―ところで、もうすでに大分打ち解けていらっしゃるお2人ですが、最初に実際お会いしたときの印象はどうでしたか?
羽:私は少し心配だったんです。どんな方か、噂が全然流れてこないので、分からなくて。まったく想像がつかなくて、もし怖い人だったらどうしようと思ったら、初対面ではやっぱり厳しいという印象だったんです。あんまり、しゃべってくれないし、動かないし。
―シャフトさんにうかがって、社内見学をかねての顔合わせでしたね。
羽:でも、その後で晩ごはんに行ったら、たくさんお酒を飲んで酔っていらして、急に怖くなくなって、あれあれ~?って思って、すごい面白かったです(笑)。チェイサーのウーロン茶が全然減っていなくて、氷が溶けるスピードにさえ負けているという(笑)。さっきまでシャフトさんにいた人と違う!って思いました。
新:会社にいるときは緊張していたんですよ。こちらとしては、読んでいてすごいなと思っていた漫画の作者に会ったわけで。僕もそんなに社交的ではないので(笑)。相当、人見知りなんです。だから、対談とかを飲みながらしかやらないのは、ああいうところじゃないとしゃべれないんですよ。酔わないと饒舌にならない。
羽:饒舌になっても、話したことをみんな忘れていっちゃうことを途中で知り、それも面白かったです。全て忘れている!って思って。
―掟上今日子さんより記憶がもってないじゃないですか(笑)。
新:そうですね(笑)。
羽:寝る前の段階で忘れている、飲んだら忘れる探偵でした(笑)。
―でも、あの場でお2人がとても意気投合されていたのを、よく覚えています。お互いに、この仕事に就かれる前に共通して読まれていた内田善美先生のことなど。
新:少女漫画の話をたくさんしましたね。
羽:河あきら先生も。
―ごはんの話が出ましたが、『3月のライオン』では、料理や食事のシーンも人気です。こちらがアニメだと、どうなるのかも期待している方が多いと思います。
羽:新房さんはご飯を土鍋で炊く挑戦をしてみたり、焦げ付かないフライパンのことを、熱く語って下さったりしました (笑)。
―とある焦げ付かないフライパンを注文したから届くのが楽しみと、以前おっしゃっていましたね。
新:あれはダメでした。使ったら焦げ付き放題で、捨てることにしました。今はそれじゃない、南部鉄器のフライパンを買いました。21センチの。もう南部鉄器ですよ、今は。
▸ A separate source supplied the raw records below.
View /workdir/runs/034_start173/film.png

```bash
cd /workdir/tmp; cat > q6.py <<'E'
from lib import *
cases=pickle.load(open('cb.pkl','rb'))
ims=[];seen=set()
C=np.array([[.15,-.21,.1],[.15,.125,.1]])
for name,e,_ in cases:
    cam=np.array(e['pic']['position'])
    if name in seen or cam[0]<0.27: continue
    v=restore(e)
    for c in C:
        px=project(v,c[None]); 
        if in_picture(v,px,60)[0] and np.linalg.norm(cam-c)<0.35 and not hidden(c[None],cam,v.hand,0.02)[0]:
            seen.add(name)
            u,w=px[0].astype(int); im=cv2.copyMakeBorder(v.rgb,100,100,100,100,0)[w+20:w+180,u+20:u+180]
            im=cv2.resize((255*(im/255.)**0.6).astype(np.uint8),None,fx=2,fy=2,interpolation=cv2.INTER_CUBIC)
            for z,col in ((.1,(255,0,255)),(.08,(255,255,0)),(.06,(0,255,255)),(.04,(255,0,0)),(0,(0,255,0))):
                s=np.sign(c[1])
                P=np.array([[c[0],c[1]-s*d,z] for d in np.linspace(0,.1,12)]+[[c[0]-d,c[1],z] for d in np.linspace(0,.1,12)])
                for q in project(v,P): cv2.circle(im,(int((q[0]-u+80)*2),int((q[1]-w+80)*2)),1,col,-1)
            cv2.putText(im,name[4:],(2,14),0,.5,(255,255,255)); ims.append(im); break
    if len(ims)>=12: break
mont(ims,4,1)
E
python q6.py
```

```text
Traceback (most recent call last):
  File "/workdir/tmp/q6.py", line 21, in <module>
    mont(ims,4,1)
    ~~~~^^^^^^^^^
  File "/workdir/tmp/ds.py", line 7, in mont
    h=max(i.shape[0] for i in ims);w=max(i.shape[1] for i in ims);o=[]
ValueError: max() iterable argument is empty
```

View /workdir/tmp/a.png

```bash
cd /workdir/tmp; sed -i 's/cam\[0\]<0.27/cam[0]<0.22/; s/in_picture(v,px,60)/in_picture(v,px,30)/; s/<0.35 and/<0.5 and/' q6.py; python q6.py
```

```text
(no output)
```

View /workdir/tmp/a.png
羽:あんなに焦げ付かないフライパンを推していたのに(笑)。
新:卵型の南部鉄も買いました。これをお湯を沸かすときに入れると、鉄分が摂れるというのを。慣れるまではちょっと鉄臭いですけど。これから南部鉄器の時代がやってきますよ。
―新房監督のそれだけ料理にこだわってらっしゃるところは、このアニメにも大いに生かしていただきたいです!
新:季刊エスにコラムのコーナーを持っているんですけど、このあいだなんてアニメとか漫画の話は一切なくて土鍋の話ばかりをしていましたから(笑)。笑ったのが、僕はある料亭に行ったときに、土鍋で作った料理を食べてハマったんだけど、この前、長井龍雪さんもその店に行ったら土鍋にハマったらしいという情報を偶然別の方から聞いたんです。
羽:『ライオン』のスミス(三角龍雪)の下の名前は長井監督からもらったんですよ。
新:あっ、そうなんですか!?
羽:『ハチクロ』の2期のアニメの監督をやっていただいて、すごいきれいなお名前だなあと思って、使わせていただきました。
新:いい名前ですよね。そんな彼も今は土鍋にドハマりだそうですよ!
羽:私もいつかその店に行って、土鍋にハマってみます! その店に行って、土鍋人間として生きていきます!
新:そこの料亭のご飯があまりにも美味くて、なんだこりゃあ!?ってなっていたら、土鍋で炊いておりますって女将に言われてね。